What will mobile mean in 2015? Eight trends to watch

13th Jan 2015

The mobile market has changed dramatically in a relatively short space of time. Apple launched the iPhone and changed the mobile world forever. We’ve emerged from 3G to 4G, and tablets have grabbed a huge share of the computer market. Some of these trends could have been predicted - other phenomena surprised us. We’ve learned that it isn’t easy to forecast far into the future.

However, we can see some clear concepts that we believe will be realised in 2015. The one that outshines them all is probably this: first-in-mind screens and contact surfaces will be on mobile devices. Consequently, greater investment will be made in them for everything from advertising to business development and technologies.

1. Engaging

Brands that seek dialogue and want to learn from their customers will become tomorrow's winners. A mobile device is a personal channel – something that marketers should leverage. We’re confident that campaigns we’ll see next year will be even more entertaining and emotional. We are not only talking about humour – we can see how storytelling and drama has increased in 2014. Advertisements with a personal appeal that trigger involvement will gain ground. Daring to cut back a bit on sales pitches in your communication – and instead crank up the emotional part – will definitely pack a brilliant campaign punch.

2. Video, video, video

As a follow up on the entertaining and engaging trend above, video plays a natural role in delivering on this advertising promise. Greater effort and resources will be put into creating snack-size video content, resulting in incremental advertising opportunities. We believe that linear TV will continue to lose viewers, and as content consumption continues to shift to mobile platform, we also predict that TV will not be a consideration in the advertising mix when targeting younger audiences.

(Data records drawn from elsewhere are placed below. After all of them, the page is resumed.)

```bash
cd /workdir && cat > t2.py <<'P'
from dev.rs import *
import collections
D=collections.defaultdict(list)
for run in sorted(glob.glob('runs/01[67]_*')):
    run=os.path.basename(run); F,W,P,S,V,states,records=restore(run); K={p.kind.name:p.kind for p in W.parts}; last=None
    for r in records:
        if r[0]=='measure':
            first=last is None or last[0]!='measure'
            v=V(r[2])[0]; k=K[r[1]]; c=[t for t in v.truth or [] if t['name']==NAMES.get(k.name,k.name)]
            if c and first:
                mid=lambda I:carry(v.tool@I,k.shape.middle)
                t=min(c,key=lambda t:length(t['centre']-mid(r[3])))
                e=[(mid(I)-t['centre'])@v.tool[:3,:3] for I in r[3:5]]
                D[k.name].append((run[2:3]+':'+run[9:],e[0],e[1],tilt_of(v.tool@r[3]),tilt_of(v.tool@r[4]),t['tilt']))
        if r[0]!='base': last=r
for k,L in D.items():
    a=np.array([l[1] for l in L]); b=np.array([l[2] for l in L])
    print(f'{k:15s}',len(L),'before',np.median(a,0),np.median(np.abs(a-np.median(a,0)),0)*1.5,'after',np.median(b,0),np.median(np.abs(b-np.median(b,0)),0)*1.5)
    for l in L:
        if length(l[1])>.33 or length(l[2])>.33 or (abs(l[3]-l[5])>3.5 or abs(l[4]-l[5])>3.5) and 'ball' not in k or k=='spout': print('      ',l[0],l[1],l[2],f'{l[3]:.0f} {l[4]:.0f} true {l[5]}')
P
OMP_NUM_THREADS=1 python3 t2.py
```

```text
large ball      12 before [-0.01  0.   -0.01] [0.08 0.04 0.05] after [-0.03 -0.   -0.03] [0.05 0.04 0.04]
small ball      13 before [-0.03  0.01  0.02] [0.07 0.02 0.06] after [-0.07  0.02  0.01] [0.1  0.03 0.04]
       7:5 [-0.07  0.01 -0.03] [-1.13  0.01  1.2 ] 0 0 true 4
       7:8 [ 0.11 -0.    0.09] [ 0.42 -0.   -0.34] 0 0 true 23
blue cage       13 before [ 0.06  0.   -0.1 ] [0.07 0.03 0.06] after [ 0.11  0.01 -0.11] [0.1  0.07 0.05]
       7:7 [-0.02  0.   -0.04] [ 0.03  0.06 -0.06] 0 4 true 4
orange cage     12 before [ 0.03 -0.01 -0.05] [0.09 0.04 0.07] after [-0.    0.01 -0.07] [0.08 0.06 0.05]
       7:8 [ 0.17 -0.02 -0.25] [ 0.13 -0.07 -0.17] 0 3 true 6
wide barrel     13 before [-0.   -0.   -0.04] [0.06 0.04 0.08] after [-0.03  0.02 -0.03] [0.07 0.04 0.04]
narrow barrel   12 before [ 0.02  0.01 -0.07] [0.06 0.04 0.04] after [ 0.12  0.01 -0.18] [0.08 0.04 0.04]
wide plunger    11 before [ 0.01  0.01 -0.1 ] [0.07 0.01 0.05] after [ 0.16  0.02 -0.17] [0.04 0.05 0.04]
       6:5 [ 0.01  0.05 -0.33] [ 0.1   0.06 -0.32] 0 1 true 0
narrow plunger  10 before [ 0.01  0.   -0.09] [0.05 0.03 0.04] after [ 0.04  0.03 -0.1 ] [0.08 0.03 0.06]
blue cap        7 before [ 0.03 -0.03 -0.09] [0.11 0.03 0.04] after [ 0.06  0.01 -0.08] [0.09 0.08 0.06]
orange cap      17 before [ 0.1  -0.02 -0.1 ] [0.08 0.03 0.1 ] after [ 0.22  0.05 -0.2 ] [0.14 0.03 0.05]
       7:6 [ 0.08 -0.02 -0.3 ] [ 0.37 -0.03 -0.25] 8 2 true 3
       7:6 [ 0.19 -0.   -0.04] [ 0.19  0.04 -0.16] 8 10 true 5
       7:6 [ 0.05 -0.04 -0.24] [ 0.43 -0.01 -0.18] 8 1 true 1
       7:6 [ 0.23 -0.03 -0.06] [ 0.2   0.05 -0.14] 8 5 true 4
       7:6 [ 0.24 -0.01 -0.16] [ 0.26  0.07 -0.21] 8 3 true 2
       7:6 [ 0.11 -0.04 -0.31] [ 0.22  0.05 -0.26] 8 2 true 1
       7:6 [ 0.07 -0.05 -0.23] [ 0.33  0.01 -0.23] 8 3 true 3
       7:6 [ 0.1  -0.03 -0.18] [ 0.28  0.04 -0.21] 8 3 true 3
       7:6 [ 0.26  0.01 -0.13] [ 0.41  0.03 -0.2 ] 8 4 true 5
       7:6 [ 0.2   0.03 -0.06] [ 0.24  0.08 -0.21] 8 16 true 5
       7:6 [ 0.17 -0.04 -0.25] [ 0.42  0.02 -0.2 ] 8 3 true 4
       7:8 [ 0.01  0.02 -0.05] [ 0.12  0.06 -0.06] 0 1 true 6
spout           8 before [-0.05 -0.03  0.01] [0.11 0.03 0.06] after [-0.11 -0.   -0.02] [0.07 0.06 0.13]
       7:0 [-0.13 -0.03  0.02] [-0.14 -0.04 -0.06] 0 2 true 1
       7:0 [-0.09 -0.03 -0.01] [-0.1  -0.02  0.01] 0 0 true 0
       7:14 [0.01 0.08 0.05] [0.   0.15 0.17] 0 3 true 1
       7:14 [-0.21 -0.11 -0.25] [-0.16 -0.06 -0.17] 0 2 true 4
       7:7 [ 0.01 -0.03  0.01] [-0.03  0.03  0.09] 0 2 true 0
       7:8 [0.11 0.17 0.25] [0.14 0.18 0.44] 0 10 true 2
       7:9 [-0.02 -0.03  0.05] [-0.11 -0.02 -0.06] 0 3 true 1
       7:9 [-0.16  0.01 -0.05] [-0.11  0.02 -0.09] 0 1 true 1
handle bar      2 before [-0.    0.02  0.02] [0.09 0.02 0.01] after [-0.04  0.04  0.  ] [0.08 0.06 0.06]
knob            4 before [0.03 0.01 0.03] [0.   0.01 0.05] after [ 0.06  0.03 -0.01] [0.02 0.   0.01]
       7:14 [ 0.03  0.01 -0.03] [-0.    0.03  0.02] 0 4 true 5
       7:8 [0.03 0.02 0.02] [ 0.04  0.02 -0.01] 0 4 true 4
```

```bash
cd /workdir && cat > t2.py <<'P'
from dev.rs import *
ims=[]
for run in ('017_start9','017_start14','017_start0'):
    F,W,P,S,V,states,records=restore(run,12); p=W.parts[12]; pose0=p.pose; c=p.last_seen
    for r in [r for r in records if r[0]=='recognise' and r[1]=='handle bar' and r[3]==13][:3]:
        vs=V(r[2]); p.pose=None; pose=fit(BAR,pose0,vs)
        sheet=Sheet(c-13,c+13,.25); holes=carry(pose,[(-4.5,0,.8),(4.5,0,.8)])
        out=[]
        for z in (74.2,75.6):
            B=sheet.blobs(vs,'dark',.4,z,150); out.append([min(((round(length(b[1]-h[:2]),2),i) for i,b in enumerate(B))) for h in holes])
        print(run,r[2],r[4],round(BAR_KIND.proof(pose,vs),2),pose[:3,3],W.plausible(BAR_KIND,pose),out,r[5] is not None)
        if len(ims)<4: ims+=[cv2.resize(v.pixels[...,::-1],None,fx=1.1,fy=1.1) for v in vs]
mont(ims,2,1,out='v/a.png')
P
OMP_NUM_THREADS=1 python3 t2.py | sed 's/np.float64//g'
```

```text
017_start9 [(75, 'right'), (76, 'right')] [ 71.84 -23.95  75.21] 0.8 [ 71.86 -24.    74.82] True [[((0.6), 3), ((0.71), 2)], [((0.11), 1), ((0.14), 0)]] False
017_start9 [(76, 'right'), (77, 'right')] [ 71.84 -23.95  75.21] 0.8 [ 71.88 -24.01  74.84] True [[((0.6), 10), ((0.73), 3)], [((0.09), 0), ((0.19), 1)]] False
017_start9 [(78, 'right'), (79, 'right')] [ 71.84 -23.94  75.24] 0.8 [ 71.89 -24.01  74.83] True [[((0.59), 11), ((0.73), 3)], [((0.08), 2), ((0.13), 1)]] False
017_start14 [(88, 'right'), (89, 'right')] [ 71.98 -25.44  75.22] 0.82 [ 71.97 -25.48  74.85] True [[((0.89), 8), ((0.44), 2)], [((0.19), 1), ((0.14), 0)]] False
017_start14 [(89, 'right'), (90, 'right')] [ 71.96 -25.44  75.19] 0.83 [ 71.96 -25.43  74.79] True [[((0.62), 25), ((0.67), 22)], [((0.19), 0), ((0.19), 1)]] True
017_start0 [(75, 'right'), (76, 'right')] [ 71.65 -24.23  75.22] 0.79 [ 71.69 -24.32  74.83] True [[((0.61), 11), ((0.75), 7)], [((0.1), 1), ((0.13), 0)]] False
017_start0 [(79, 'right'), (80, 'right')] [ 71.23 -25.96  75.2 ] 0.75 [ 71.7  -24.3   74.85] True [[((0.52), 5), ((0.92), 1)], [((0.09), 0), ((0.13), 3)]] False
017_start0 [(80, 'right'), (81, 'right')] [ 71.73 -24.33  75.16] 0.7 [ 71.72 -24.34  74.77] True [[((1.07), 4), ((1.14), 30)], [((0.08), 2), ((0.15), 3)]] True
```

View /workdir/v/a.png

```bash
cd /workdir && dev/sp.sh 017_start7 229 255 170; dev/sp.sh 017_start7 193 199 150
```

3. Programmatic on a broader front

The 2014 buzzwords were programmatic selling and real-time bidding. In Europe, the trend so far has been relatively low key. Basic technologies will now become more sophisticated – compared to automatic advertising deals based on parameters that advertisers and publishers set up. Earlier, publishers primarily used programmatic selling to get rid of unsold ad space. Now technology is gaining ground. Customised ad solutions that reach the right target groups will continue to be attractive – regardless of whether or not the purchase is automated. What can be automated will eventually be automated.

4. Customer value

Customer service has always been key to success, and companies now know more about their customers than ever before. Many customers are willing to share personal data in exchange for simplicity and better service. Build your customer value based on this knowledge. Help customers select the right products with messages and campaigns based on data rather than gut feelings. Understand the driving factors of the customer’s decisions. Ratings, influencers as music stars, viral and more will give a hint on your product value.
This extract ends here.